Last November, Google released Cloud Search with third-party connectivity. While not a direct replacement for the Google Search Appliance (GSA), Google Cloud Search is Google’s next-generation search platform and is an excellent option for many existing GSA customers whose appliances are nearing (or past) their expiration. Fishbowl is aiming to make the transition for GSA customers even easier with our new XML Feed Connector for Google Cloud Search.
One of the GSA’s features was the ability to index content via custom feeds using the GSA Feeds Protocol. Custom XML feed files containing content, URLs, and metadata could be pushed directly to the GSA through a feed client, and the GSA would parse and index the content in those files. The XML Feed Connector for Google Cloud Search brings this same functionality to Google’s next-generation search platform, allowing GSA customers to continue to use their existing XML feed files with Cloud Search.

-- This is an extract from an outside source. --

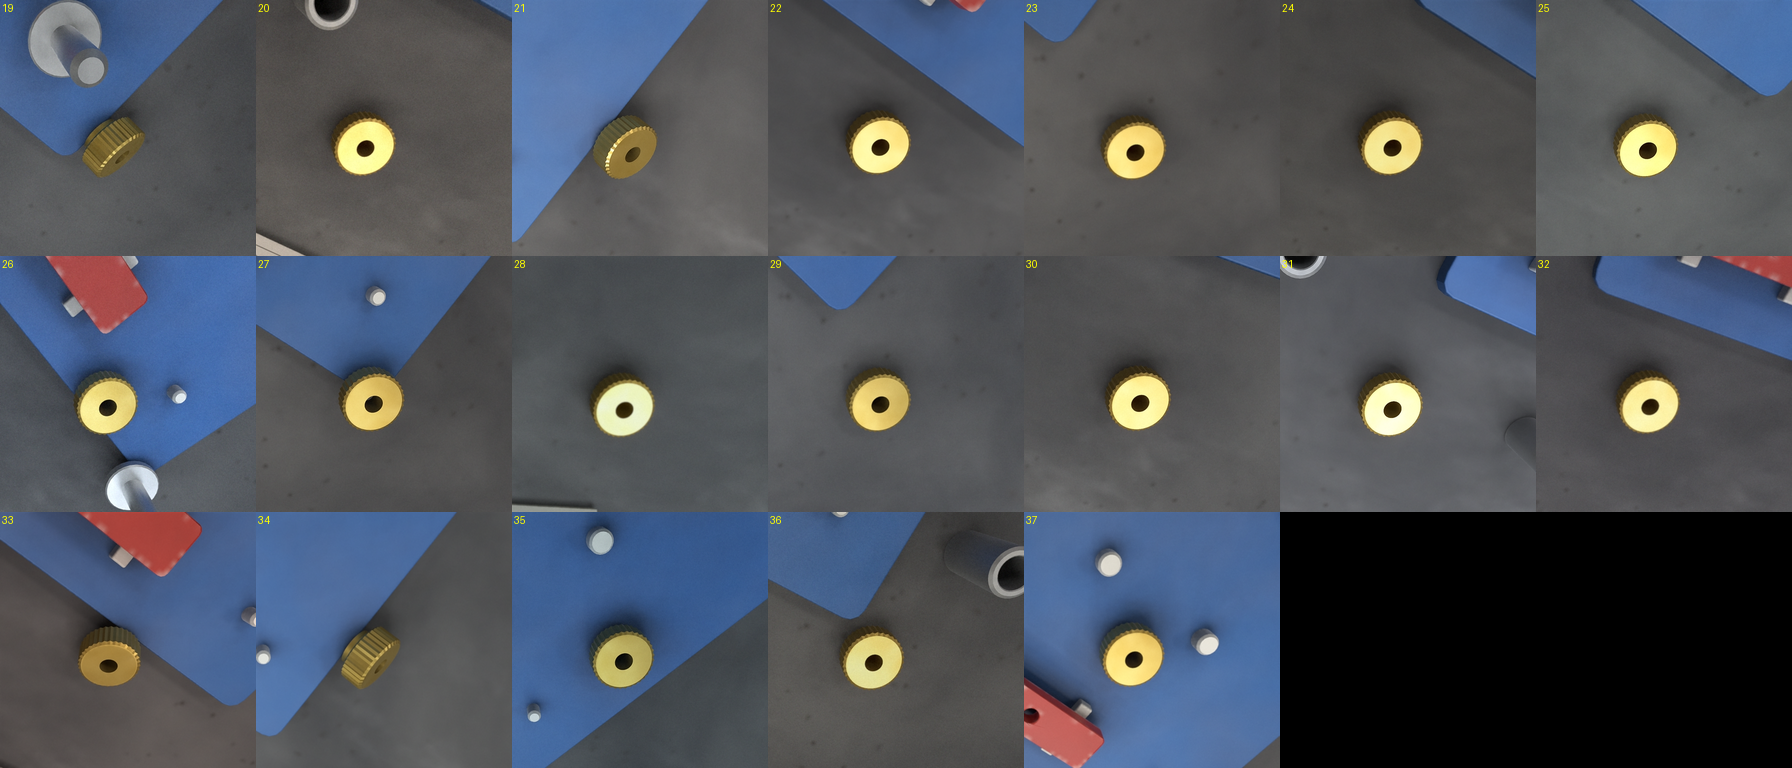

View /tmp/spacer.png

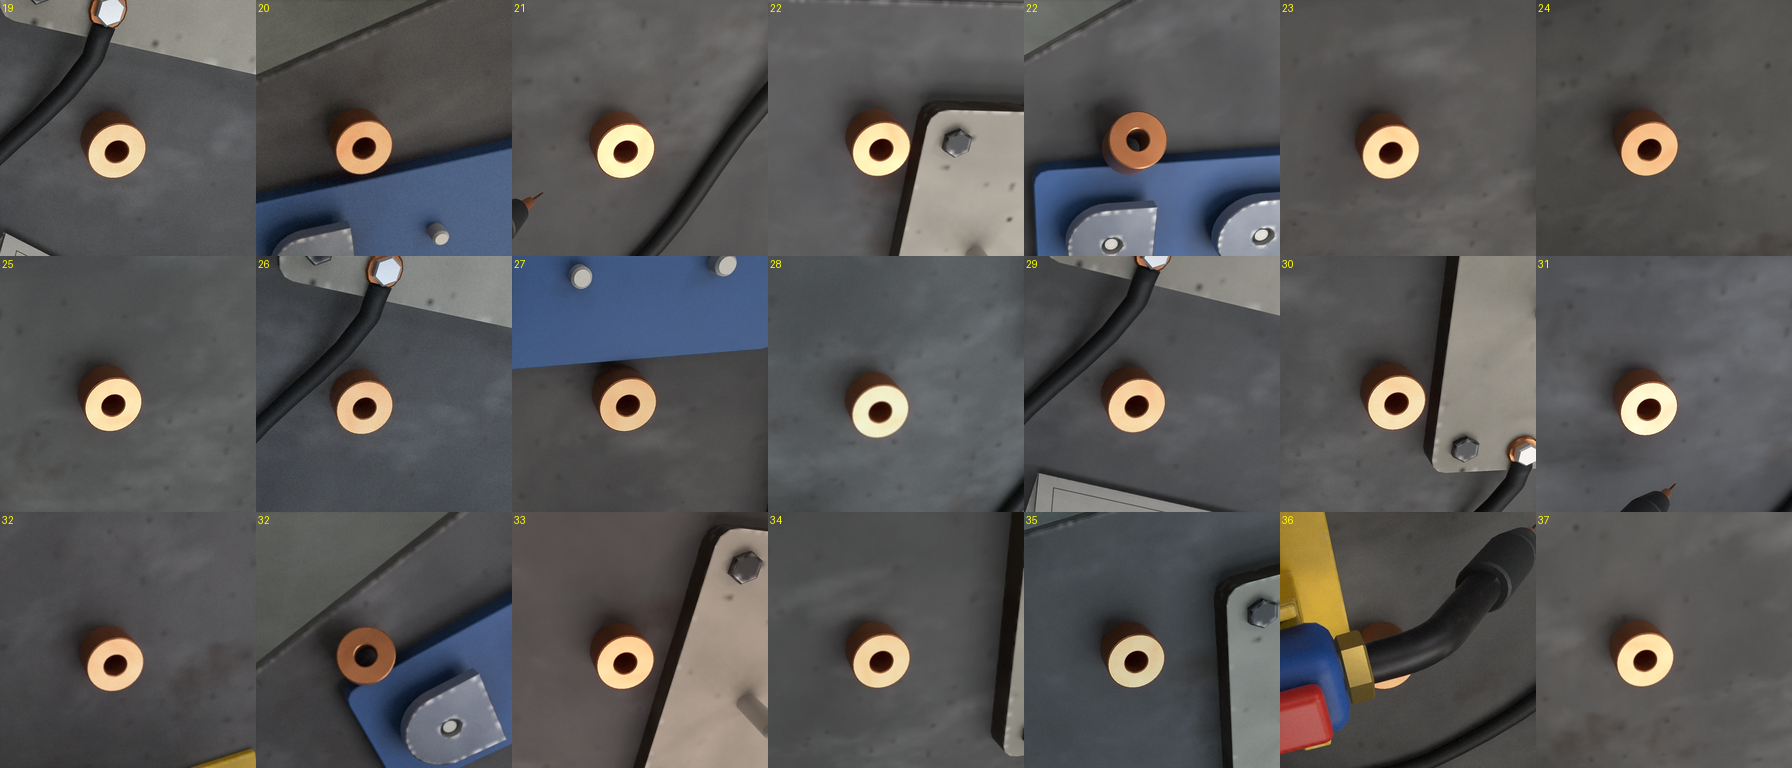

Our number one priority with the XML Feed Connector was to ensure that users would be able to use the exact same XML feed files they used with the GSA, with no modifications to the files required. These XML feed files can provide content either by pointing to a URL to be crawled, or by directly providing the text, HTML, or compressed content in the XML itself. For URLs, the GSA’s built-in web crawler would retrieve the content; however, Google Cloud Search has no built-in crawling capabilities. But fear not, as our XML Feed Connector will handle URL content retrieval before sending the content to Cloud Search for indexing. It will also extract the title and metadata from any HTML page or PDF document retrieved via the provided URL, allowing the metadata to be used for relevancy, display, and filtering purposes. For content feeds using base-64 compressed content, the connector will also handle decompression and extraction of content for indexing.
In order to queue feeds for indexing, we’ve implemented the GSA’s feed client functionality, allowing feed files to be pushed to the Connector through a web port. The same scripts and web forms you used with the GSA will work here. You can configure the HTTP listener port and restrict the Connector to only accept files from certain IP addresses.
Another difference between the GSA and Google Cloud Search is how they handle metadata. The GSA would accept and index any metadata provided for an item, but Cloud Search requires you to specify and register a structured data schema that defines the metadata fields that will be accepted. There are tighter restrictions on names of metadata fields in Cloud Search, so we implemented the ability to map metadata names between those in your feed files and those uploaded to Cloud Search. For example, let’s say your XML feed file has a metadata field titled “document_title”. Cloud Search does not allow for underscores in metadata definitions, so you could register your schema with the metadata field “documenttitle”, then using the XML Feed Connector, map the XML field “document_title” to the Cloud Search field “documenttitle”.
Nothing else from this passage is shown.